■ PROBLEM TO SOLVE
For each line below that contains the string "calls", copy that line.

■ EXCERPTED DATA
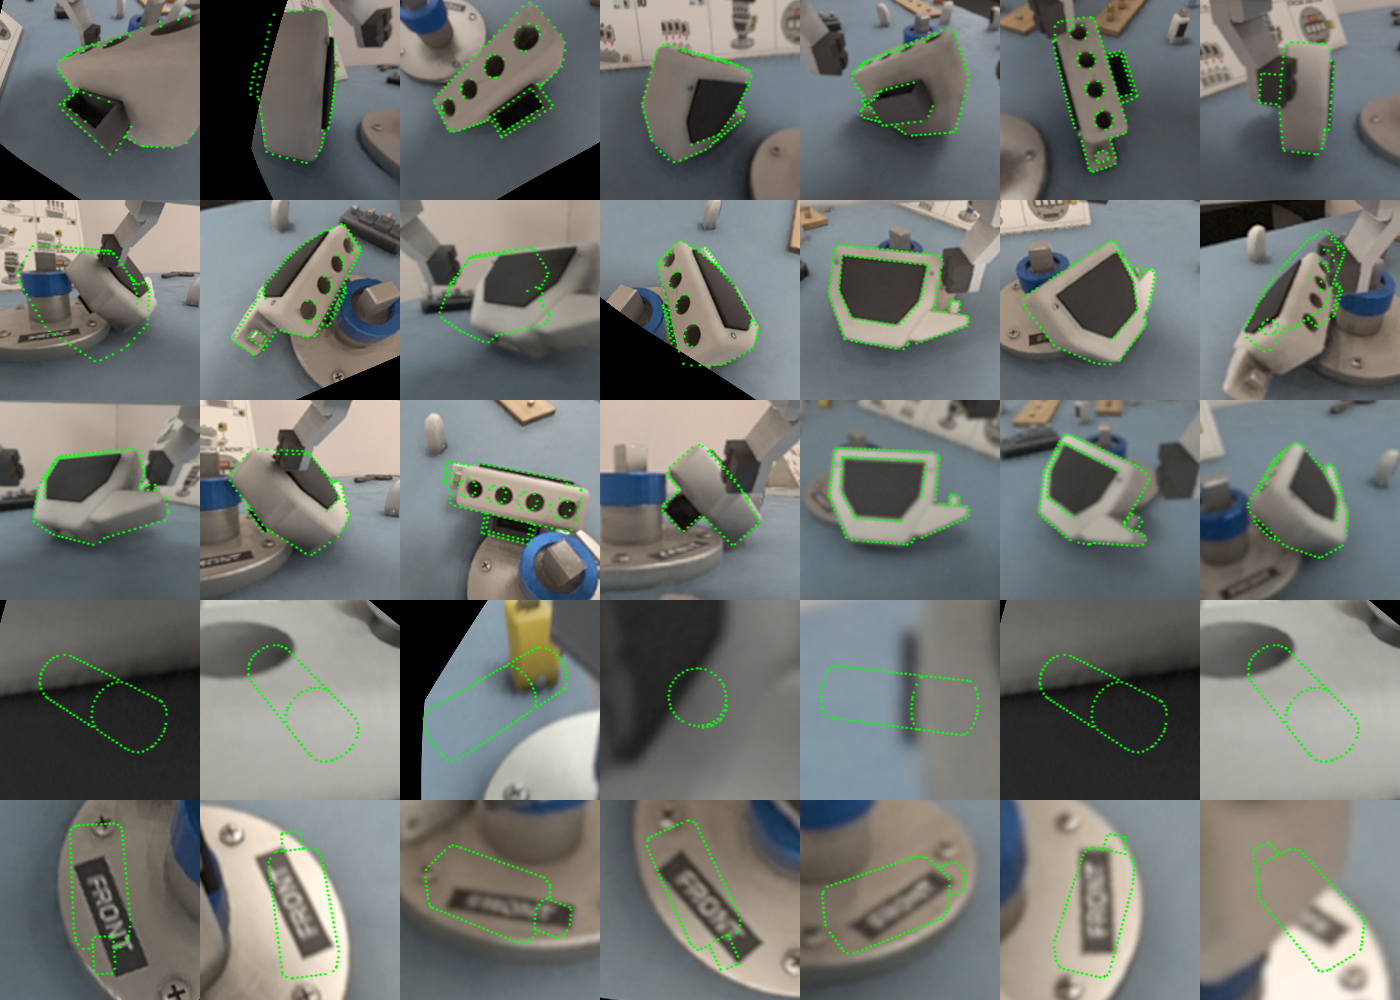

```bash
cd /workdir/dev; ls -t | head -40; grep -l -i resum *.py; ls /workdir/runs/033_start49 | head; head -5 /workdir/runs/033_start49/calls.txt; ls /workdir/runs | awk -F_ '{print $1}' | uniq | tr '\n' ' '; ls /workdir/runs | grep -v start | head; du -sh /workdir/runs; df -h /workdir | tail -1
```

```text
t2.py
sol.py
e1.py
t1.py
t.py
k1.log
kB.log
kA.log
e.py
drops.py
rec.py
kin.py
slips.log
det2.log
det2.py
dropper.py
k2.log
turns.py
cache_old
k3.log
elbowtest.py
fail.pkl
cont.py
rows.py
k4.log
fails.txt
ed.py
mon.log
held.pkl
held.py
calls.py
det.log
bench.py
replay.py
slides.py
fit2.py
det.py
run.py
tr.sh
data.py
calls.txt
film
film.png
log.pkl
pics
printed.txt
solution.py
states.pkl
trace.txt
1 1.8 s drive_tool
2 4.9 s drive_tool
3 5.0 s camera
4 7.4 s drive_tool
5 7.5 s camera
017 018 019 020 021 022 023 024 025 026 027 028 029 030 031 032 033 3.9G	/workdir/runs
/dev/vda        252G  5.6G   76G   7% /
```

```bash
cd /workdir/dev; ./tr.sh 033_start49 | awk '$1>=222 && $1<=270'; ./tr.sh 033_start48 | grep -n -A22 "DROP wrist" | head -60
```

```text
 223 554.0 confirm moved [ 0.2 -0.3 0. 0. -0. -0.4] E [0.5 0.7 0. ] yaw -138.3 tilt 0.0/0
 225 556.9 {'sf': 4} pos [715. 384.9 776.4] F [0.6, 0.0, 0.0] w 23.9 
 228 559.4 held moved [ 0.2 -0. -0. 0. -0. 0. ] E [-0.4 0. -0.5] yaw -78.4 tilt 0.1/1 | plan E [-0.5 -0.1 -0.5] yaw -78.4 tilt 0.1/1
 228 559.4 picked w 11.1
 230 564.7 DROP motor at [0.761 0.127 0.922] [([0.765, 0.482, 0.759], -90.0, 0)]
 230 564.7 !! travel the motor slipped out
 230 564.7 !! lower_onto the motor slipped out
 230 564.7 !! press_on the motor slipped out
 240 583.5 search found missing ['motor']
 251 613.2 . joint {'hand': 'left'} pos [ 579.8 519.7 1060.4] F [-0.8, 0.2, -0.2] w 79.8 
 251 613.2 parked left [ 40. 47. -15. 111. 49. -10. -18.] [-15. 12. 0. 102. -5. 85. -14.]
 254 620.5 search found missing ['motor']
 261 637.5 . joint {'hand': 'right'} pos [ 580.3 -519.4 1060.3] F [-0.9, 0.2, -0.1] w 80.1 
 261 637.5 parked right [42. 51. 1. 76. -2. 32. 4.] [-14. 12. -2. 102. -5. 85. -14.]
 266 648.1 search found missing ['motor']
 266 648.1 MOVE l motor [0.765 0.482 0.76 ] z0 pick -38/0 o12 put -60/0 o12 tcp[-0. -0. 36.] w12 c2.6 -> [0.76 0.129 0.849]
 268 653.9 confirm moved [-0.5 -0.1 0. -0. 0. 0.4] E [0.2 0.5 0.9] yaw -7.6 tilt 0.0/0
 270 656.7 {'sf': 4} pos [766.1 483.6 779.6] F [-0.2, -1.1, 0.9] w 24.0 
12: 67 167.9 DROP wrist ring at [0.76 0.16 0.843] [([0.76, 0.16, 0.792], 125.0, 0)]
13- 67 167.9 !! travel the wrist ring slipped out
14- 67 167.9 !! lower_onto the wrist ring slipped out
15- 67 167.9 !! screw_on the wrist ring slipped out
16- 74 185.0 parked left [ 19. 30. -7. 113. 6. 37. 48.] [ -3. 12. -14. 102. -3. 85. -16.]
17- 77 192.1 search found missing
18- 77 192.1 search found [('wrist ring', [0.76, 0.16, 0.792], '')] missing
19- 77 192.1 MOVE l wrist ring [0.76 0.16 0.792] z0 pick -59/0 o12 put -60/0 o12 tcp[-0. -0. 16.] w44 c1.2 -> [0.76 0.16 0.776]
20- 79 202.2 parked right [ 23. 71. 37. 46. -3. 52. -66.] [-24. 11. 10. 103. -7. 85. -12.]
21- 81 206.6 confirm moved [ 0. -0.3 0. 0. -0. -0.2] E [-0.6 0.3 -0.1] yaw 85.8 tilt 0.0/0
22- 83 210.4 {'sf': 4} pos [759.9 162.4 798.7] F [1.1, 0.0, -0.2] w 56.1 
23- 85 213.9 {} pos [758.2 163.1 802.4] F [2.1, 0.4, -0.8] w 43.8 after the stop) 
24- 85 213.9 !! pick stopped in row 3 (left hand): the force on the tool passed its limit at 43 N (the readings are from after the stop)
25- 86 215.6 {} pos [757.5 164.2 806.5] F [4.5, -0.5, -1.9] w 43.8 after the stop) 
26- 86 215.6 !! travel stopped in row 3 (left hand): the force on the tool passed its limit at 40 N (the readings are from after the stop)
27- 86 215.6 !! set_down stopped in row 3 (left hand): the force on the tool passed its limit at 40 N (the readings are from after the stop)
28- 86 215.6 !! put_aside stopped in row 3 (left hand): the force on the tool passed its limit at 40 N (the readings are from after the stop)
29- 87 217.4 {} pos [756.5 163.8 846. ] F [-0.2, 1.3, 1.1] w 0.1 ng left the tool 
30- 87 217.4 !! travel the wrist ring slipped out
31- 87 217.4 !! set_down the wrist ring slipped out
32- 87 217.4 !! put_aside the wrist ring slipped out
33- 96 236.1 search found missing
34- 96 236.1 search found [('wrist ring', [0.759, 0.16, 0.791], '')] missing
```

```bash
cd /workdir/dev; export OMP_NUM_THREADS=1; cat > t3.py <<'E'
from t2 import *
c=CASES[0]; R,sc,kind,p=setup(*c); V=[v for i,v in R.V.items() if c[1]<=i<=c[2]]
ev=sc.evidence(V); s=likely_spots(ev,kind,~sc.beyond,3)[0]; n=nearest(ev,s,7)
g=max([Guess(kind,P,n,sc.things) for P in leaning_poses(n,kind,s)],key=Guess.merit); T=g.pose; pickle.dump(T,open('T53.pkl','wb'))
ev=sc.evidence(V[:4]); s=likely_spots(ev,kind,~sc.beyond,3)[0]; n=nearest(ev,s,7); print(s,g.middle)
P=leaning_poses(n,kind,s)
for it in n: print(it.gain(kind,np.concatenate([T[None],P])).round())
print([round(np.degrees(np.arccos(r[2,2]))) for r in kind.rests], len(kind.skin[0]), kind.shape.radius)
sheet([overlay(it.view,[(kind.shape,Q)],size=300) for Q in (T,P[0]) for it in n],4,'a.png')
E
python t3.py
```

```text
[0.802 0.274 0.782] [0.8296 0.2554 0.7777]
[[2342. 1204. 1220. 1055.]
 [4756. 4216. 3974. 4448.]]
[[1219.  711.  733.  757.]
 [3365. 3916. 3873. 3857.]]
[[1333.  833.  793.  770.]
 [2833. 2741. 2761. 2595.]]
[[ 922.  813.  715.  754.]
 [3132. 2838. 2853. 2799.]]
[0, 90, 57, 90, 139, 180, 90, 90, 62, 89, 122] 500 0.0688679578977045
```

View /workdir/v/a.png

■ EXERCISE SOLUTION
cd /workdir/dev; ls -t | head -40; grep -l -i resum *.py; ls /workdir/runs/033_start49 | head; head -5 /workdir/runs/033_start49/calls.txt; ls /workdir/runs | awk -F_ '{print $1}' | uniq | tr '\n' ' '; ls /workdir/runs | grep -v start | head; du -sh /workdir/runs; df -h /workdir | tail -1
calls.py
calls.txt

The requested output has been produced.